Tuesday, July 19, 2011

Euro zone paper points to bank tax to fund

Reuters
July 19, 2011

A tax on euro zone banks and cheaper, longer-dated official loans are the least risky way to provide extra funding for debt-stricken Greece, a confidential paper drafted ahead of a European summit showed on Tuesday.

With financial markets on edge two days before leaders of the 17-nation currency area hold a crucial meeting, other options that could trigger a selective or outright Greek default with far-reaching consequences remain on the table, the paper obtained by Reuters showed.

The European currency is facing the biggest crisis of its 12-year existence, with contagion threatening major economies such as Italy and Spain after three small members -- Greece, Ireland and Portugal -- needed financial rescues.

Euro zone leaders will try to agree on a second rescue package for Greece and a strategy to halt contagion when they meet in Brussels on Thursday, after senior officials thrash out detailed proposals in talks on Wednesday.

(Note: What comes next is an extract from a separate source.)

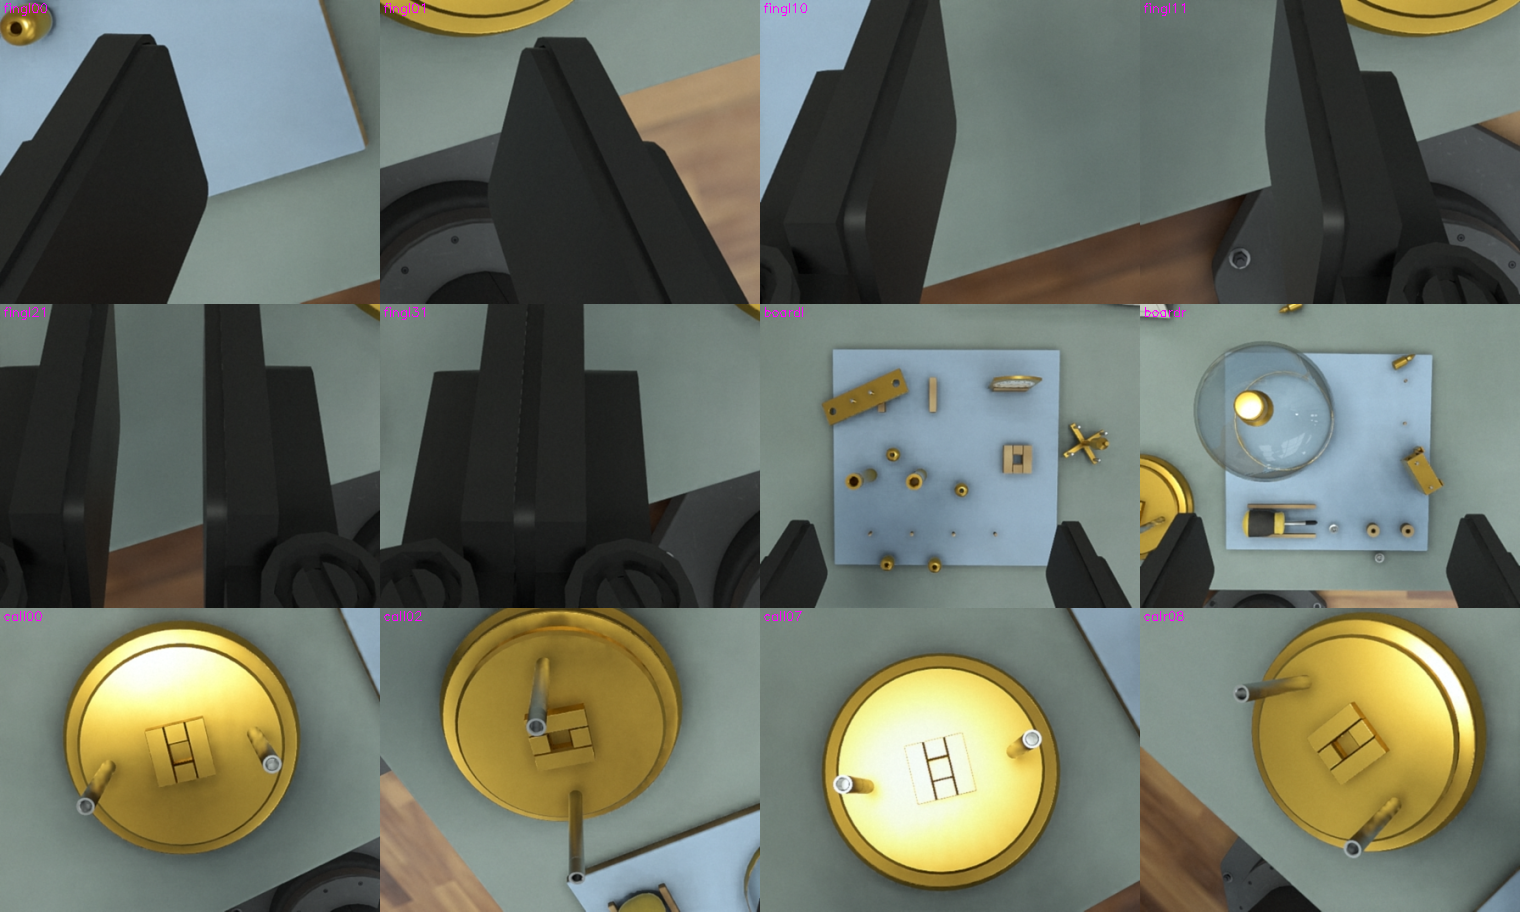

French European Affairs Minister Jean Leonetti confirmed late on Monday that euro zone officials were eyeing a bank tax to raise extra money to help Greece, which needs a further 115 billion euros in funding by mid-2014 on top of a 110-billion-euro EU/IMF bailout agreed last year.

"It's one of the solutions we are looking at. It would have the advantage of not making us intervene directly with the banks and therefore potentially not triggering a default," he told reporters in Brussels.